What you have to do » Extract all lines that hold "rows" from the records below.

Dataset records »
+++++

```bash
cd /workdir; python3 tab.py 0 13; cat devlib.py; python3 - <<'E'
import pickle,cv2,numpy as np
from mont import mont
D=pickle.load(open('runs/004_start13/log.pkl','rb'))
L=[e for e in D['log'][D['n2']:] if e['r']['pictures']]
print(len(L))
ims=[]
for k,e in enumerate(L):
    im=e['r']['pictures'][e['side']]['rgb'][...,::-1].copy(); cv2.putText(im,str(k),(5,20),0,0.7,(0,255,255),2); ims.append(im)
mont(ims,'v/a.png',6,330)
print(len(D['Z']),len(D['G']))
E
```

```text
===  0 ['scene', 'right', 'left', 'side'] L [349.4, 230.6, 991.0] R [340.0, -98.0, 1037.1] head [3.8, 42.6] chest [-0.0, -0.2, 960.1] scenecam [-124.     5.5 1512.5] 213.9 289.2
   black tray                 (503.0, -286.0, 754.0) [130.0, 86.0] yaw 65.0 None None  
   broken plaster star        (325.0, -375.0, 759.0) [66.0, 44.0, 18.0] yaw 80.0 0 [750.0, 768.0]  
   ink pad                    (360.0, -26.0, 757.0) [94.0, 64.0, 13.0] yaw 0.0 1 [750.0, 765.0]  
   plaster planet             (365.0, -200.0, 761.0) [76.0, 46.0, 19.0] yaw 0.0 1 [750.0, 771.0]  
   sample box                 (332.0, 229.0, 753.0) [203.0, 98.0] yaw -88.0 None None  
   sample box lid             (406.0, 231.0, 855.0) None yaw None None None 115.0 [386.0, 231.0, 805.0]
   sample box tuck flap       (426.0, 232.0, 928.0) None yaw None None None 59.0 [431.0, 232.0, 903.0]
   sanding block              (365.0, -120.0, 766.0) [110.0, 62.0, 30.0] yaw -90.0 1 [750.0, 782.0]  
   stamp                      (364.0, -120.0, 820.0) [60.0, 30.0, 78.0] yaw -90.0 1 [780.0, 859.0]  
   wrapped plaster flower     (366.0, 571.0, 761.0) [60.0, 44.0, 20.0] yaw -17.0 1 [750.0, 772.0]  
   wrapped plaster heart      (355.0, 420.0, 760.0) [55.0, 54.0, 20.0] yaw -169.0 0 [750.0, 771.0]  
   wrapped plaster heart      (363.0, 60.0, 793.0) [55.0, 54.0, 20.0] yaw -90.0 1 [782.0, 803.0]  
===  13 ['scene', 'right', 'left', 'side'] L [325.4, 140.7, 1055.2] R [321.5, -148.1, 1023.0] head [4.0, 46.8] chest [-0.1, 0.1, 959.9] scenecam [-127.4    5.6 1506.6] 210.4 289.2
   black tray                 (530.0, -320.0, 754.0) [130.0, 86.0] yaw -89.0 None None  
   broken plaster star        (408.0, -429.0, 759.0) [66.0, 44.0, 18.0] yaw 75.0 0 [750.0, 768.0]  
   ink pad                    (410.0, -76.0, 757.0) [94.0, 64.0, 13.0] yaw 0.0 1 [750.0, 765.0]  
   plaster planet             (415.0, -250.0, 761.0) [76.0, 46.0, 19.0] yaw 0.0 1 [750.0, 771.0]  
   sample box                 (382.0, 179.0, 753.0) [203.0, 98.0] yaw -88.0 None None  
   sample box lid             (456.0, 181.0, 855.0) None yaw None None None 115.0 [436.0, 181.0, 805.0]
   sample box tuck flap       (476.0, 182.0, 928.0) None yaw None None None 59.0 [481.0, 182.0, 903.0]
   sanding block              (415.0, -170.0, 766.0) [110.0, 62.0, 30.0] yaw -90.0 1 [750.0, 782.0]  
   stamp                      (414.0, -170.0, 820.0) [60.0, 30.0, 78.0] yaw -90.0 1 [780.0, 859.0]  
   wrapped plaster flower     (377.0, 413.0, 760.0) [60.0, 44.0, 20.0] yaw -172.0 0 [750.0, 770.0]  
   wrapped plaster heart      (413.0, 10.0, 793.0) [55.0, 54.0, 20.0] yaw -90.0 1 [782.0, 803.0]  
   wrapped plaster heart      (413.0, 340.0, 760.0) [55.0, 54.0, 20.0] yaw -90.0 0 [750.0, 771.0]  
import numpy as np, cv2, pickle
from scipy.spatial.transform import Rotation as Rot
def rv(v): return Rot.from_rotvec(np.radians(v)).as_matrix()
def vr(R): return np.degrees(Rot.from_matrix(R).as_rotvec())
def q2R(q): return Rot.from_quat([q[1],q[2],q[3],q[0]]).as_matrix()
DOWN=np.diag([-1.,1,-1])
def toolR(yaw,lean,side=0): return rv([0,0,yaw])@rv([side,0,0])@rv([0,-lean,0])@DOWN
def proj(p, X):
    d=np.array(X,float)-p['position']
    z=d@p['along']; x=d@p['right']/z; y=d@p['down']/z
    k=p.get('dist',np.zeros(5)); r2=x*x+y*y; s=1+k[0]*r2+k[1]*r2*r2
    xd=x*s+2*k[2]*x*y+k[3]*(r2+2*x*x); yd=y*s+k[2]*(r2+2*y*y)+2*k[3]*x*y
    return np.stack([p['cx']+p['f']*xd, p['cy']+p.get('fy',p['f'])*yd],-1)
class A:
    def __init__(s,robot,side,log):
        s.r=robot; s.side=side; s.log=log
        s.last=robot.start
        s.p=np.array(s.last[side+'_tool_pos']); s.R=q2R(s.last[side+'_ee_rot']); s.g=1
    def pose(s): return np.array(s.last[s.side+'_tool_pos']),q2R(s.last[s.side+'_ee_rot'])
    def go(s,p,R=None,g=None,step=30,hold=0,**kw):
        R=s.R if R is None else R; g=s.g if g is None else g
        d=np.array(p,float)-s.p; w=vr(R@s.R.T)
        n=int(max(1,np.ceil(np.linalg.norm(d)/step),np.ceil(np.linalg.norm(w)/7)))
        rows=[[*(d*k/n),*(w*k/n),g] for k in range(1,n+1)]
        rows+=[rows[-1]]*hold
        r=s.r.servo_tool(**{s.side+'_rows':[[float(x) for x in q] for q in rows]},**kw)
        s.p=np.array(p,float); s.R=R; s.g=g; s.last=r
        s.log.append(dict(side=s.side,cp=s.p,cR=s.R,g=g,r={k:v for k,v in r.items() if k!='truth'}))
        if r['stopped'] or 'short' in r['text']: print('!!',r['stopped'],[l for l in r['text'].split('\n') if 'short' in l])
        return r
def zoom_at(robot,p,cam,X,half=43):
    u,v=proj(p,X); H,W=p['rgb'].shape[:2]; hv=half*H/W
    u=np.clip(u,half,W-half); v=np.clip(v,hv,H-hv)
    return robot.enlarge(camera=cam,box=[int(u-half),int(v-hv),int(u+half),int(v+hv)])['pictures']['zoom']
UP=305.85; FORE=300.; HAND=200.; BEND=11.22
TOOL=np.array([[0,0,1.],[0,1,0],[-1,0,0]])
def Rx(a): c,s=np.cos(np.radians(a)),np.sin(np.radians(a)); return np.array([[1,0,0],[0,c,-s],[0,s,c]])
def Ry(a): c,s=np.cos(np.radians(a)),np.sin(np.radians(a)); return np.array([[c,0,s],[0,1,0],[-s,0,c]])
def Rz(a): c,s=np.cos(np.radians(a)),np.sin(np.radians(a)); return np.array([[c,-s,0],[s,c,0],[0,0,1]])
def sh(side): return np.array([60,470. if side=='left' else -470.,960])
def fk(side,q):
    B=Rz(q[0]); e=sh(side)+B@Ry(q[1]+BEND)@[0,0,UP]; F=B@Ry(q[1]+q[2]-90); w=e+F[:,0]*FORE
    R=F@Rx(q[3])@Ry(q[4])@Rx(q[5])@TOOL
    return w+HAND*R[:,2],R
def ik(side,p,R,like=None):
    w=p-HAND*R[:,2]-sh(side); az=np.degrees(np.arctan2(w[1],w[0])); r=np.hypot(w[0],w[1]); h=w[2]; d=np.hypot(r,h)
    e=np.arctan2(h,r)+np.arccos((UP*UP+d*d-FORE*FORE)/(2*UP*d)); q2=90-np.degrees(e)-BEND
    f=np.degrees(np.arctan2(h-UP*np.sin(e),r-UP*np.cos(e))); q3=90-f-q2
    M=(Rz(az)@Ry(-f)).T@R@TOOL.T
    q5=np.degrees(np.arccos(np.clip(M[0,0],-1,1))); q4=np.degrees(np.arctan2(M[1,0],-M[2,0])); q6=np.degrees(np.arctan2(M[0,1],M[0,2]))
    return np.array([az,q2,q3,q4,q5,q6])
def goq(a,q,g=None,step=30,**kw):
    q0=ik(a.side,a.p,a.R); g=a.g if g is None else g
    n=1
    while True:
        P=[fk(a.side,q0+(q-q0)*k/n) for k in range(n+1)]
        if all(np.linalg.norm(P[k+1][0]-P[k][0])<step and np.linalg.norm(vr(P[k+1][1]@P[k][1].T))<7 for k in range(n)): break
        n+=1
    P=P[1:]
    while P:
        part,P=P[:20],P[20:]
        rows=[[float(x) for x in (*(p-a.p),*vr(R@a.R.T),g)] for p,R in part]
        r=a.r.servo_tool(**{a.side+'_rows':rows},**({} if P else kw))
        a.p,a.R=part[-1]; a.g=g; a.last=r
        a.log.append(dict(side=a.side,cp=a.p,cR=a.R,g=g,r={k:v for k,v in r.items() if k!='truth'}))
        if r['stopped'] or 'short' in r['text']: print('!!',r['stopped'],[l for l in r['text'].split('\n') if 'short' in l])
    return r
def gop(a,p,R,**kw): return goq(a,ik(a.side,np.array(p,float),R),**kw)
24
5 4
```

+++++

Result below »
        rows=[[*(d*k/n),*(w*k/n),g] for k in range(1,n+1)]
        rows+=[rows[-1]]*hold
        r=s.r.servo_tool(**{s.side+'_rows':[[float(x) for x in q] for q in rows]},**kw)
        rows=[[float(x) for x in (*(p-a.p),*vr(R@a.R.T),g)] for p,R in part]
        r=a.r.servo_tool(**{a.side+'_rows':rows},**({} if P else kw))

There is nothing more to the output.